The UK is worth preserving, yet it must be reconfigured if its constituent nations are to be better served.

The economic consequences of the Leave vote are becoming ever more severe. Rising prices, deferred investment and reduced vacancies all threaten prosperity and growth. The Conservative government’s signal that the United Kingdom may leave the single market has had the chilling effect that many warned of.

England and Wales can at least reflect that they voted for Brexit, but Scotland and Northern Ireland did not. By 62-38 and 56-44 respectively, both nations voted to remain in the EU. Now they face the prospect of a long, painful withdrawal. After the narrow vote against independence two years ago, Holyrood is understandably assessing its options. At the Scottish National Party’s conference in Glasgow, First Minister Nicola Sturgeon vowed to publish a draft bill for a second referendum on independence. “Hear this: if you think for one single second that I’m not serious about doing what it takes to protect Scotland’s interests, then think again,” she declared.

When a majority of Scots voted to remain in the UK, David Cameron had already promised to hold a referendum on UK membership of the EU. Yet he made this pledge in the belief that the vote would be won. The ensuing result and the UK’s likely withdrawal from the single market entitle the SNP to hold a second referendum. Should Britain leave the EU without having secured a new trade agreement with its former partners, Scotland’s economy would inevitably suffer.

Senior SNP figures are considering a pre-Brexit referendum in the hope that they would inherit the UK’s vacated seat in the bloc. That might be wishful thinking. “Twenty-seven [member states] would become 28 again,” said Mike Russell, the SNP’s Europe minister. A vote could be staged in the two years between the government invoking Article 50 of the Lisbon Treaty and the UK’s anticipated withdrawal.

As well as the Scottish Question, there is the Irish Question to consider. The risks posed to Northern Ireland and the republic by Brexit are greater than those facing Scotland. The UK is one of the republic’s largest export markets, with €1.5bn of transactions each week. However, it is the political fallout on the island of Ireland, rather than the economic consequences, that should trouble us most.

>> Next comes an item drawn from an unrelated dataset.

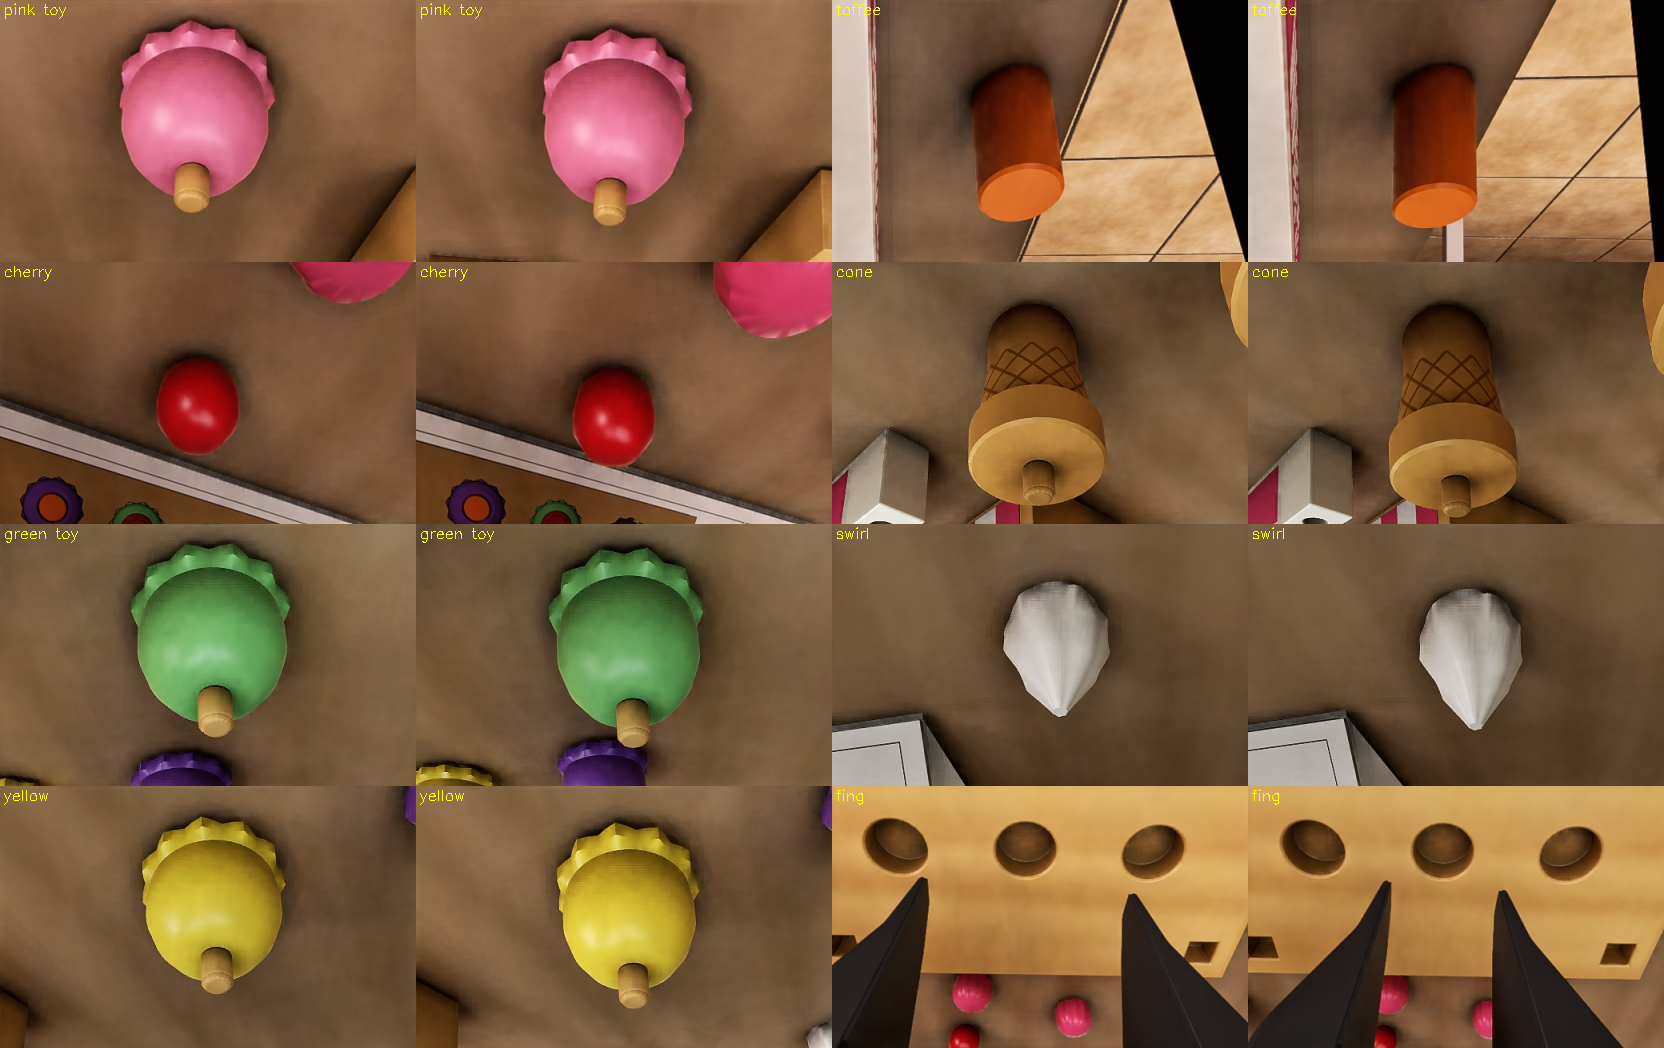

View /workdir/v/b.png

Although the prime ministers of both countries have ruled out the return of a hard border between the north and south, the Leave vote has undermined the peace settlement. The principle that no change should be made to the constitutional status of Northern Ireland without the consent of its people has also been imperilled. In Northern Ireland as in Scotland, the problem remains a UK that exaggerates the power of an overmighty England.

For Theresa May, the disunities within the kingdom are a threat and an opportunity. We have long argued that the UK, the most centralised state in Europe, should fully embrace federalism, with far greater powers devolved from Westminster. The UK, perhaps the most successful multinational state in modern history, is worth preserving. Yet it must be reconfigured if its constituent nations are to be better served. Brexit makes this task not merely desirable, but essential. 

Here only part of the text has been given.